THE ENSIGN GROUP, INC.,
a Delaware corporation
  EMPLOYEE:

By:

 

 

By:

 
 
Name:
Title:
Address:
   
Name:
Address:
        SSN:

EMPLOYEE'S IRC §83(b) CERTIFICATION

        By signing below I signify that I have received, completed, executed and retained the I.R.C. Section 83(b) election that was attached hereto as Exhibit B. I understand that I, and not the Company, will be responsible for completing the form and filing the election with the appropriate office of the federal and state tax authorities and that if such filing is not completed within thirty (30) days after the date of this Agreement, I may forfeit the tax benefits of Section 83(b). I understand further that such filing should be made by registered or certified mail, return receipt requested, and that I must retain two (2) copies of the completed form for filing with my state and federal tax returns for the current tax year and an additional copy for my records.

  EMPLOYEE:

 



SPOUSAL ACKNOWLEDGEMENT & CONSENT

        The undersigned spouse of Employee hereby acknowledges that I have read the foregoing Restricted Stock Agreement and that I understand its contents. I am aware that the Agreement provides for the repurchase of my spouse's shares of Common Stock under certain circumstances and imposes other restrictions on the transfer of such Common Stock.

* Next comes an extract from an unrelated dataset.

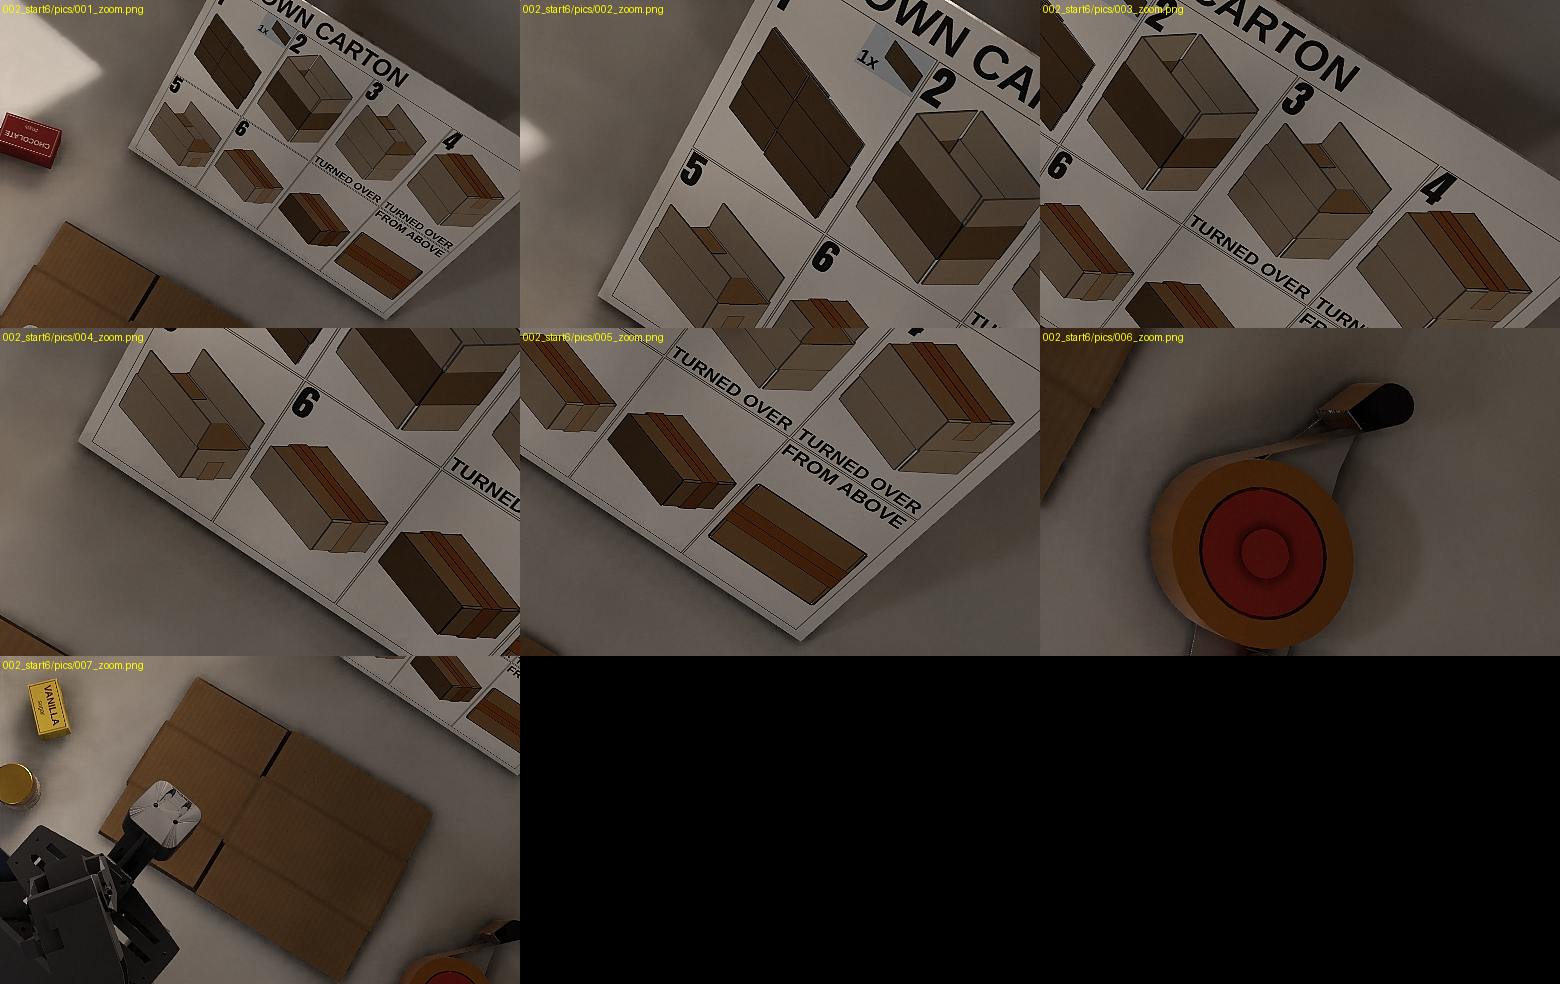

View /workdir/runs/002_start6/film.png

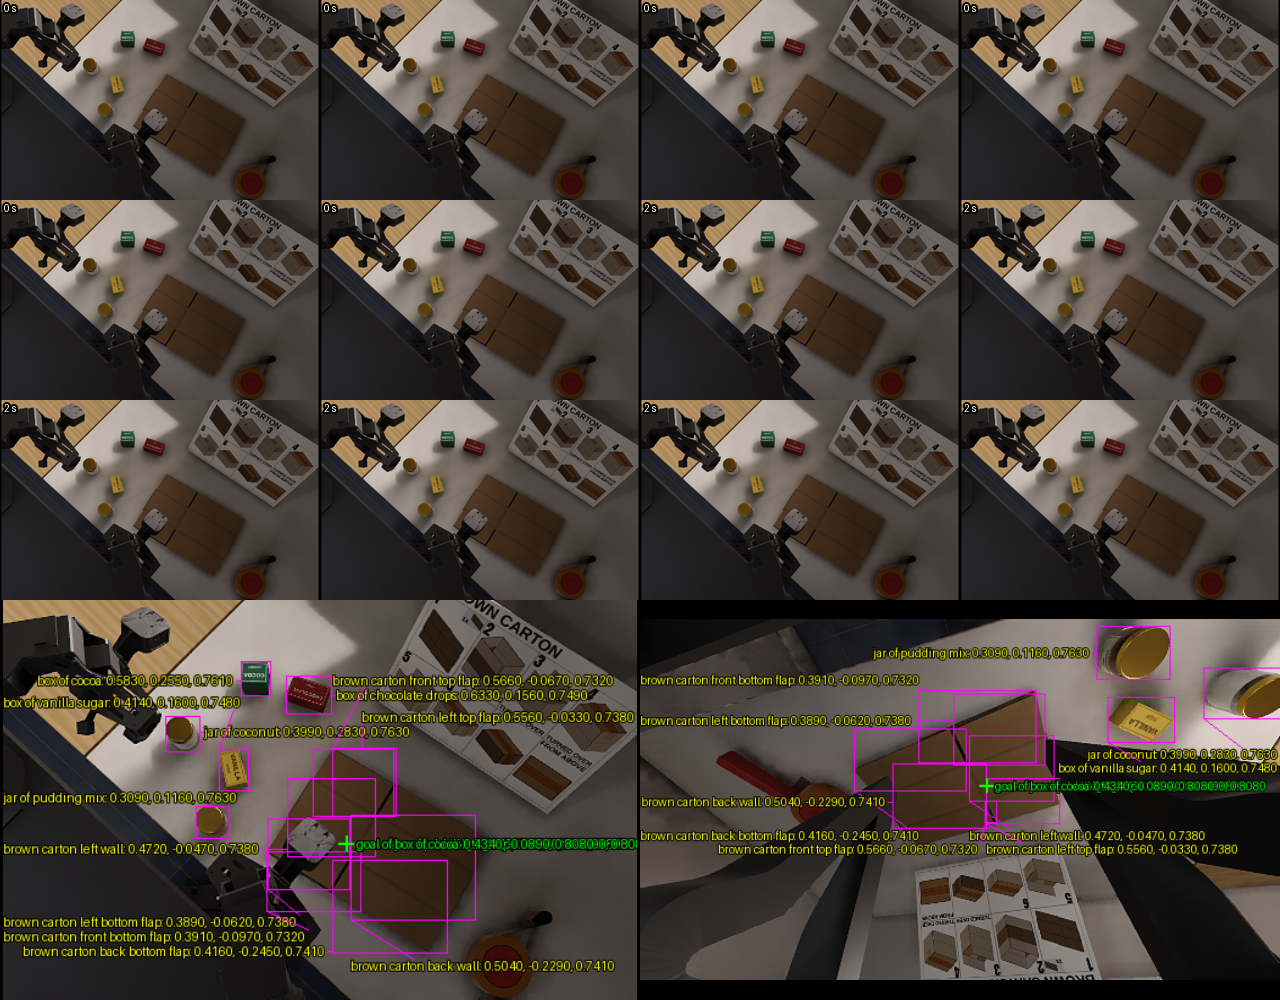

I agree that my spouse's interest in the Common Stock is subject to this Agreement and any interest I may have in such Common Stock shall be irrevocably bound by this Agreement and further that my community property interest, if any, shall be similarly bound by this Agreement.

        I am aware that the legal, financial and other matters contained in this Agreement are complex and I am free to seek advice with respect thereto from independent counsel. I have either sought such advice or determined after carefully reviewing this Agreement that I will waive such right.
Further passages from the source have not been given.